This project aims to classify News articles using hyperdimensional (HD) computing. And implement text classification algorithm in OpenCL. The HD computing has two main components:

1. Encoder. It accepts a sequence of input letters and produces a vector. Each vector has a size of D=10,000 components, and each component in the vector is a signed integer. Encoder performs vector operations: addition, multiplication, and permutation. It has also an Item Memory that maps and input letter to a D-dimensional random vector.

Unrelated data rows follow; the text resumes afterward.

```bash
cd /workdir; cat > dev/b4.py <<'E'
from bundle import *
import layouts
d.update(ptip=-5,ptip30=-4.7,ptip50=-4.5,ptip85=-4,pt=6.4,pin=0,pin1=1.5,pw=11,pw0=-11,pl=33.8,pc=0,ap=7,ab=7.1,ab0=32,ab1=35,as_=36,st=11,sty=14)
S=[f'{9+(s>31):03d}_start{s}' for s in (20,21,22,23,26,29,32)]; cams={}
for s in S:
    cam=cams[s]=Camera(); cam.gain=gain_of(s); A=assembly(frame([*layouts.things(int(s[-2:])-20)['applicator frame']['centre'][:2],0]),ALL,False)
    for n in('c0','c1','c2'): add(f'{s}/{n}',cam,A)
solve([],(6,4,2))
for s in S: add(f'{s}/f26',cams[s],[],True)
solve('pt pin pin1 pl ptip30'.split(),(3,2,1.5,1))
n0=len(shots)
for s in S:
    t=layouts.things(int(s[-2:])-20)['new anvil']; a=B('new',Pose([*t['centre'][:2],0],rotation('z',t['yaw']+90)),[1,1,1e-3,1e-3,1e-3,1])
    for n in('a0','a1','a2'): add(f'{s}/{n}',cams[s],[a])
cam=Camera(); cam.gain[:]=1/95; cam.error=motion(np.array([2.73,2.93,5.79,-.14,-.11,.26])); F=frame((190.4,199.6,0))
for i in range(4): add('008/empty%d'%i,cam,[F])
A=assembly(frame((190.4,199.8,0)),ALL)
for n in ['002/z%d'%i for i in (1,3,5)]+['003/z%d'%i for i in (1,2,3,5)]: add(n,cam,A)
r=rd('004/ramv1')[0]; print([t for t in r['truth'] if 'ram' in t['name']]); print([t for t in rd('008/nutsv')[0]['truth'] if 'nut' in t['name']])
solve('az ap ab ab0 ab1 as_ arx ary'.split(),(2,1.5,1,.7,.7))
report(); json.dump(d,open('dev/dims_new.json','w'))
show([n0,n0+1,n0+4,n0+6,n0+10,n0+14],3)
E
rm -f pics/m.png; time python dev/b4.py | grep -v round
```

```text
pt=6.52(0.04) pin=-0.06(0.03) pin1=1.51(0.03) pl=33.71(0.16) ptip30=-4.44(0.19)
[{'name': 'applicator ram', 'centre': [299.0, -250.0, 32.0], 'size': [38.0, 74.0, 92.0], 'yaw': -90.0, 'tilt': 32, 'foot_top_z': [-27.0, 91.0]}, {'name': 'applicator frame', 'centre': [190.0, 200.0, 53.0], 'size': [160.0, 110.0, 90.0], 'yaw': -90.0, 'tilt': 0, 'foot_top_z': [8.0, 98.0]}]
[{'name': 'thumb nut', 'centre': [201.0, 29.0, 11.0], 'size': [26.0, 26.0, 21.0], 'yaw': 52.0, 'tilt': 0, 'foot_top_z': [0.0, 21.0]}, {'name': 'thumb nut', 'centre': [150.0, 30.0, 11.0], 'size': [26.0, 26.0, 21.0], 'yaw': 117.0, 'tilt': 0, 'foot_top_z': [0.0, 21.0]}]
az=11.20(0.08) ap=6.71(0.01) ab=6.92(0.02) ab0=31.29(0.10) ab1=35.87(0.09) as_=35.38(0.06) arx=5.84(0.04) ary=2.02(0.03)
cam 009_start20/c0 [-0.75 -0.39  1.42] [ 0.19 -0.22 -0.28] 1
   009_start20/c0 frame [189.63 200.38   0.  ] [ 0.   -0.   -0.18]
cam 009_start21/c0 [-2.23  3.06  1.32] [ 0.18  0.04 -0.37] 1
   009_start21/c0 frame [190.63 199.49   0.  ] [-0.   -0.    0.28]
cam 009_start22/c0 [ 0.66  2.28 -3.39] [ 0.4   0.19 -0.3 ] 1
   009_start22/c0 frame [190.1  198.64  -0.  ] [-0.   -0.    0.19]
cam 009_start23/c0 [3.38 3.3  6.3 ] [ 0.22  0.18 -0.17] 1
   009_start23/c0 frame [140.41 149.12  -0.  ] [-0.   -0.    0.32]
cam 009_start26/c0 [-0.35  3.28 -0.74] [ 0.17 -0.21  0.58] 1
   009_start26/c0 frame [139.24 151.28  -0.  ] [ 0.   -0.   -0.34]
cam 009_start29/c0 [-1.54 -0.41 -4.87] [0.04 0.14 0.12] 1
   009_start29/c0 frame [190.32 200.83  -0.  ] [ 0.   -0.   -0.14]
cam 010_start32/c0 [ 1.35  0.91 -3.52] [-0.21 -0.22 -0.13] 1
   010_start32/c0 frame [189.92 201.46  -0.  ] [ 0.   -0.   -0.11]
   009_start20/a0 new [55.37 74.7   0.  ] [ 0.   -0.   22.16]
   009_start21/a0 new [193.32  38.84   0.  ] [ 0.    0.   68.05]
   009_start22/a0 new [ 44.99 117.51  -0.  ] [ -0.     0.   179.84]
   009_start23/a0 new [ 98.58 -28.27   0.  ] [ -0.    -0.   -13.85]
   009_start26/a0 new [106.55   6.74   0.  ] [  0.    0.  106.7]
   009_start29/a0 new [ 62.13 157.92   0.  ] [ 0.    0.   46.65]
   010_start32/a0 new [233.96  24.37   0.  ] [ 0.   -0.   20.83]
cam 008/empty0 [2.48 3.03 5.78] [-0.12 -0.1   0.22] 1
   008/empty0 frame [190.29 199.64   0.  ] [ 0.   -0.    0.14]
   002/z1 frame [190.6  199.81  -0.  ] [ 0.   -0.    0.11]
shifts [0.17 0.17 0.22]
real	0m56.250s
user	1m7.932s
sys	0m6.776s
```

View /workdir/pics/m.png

2. Associative memory. It finds a vector among pre-stored vectors that has the closest similarity to an input vector.

The details of these two components and text classification algorithm are provided in files below. These two papers use HD computing for the language recognition task, but you should reuse it for classifying News topics as shown in [1]. In the language recognition task, there are 21 European languages for the classification (hence the associative memory has 21 pre-stored vectors), but here there are 8 news topics for the classification (hence the associative memory will have 8 pre-stored vectors). You can download the dataset from link below [1]. You should download Reuters-21578 R8 that has 8 classes.

The MATLAB code for language recognition is available in [2], you can use it for more hints about the algorithm and also for double checking the correctness of your OpenCL implementation.

1. [url removed, login to view]~smimarog/textmining/datasets/

2. [url removed, login to view]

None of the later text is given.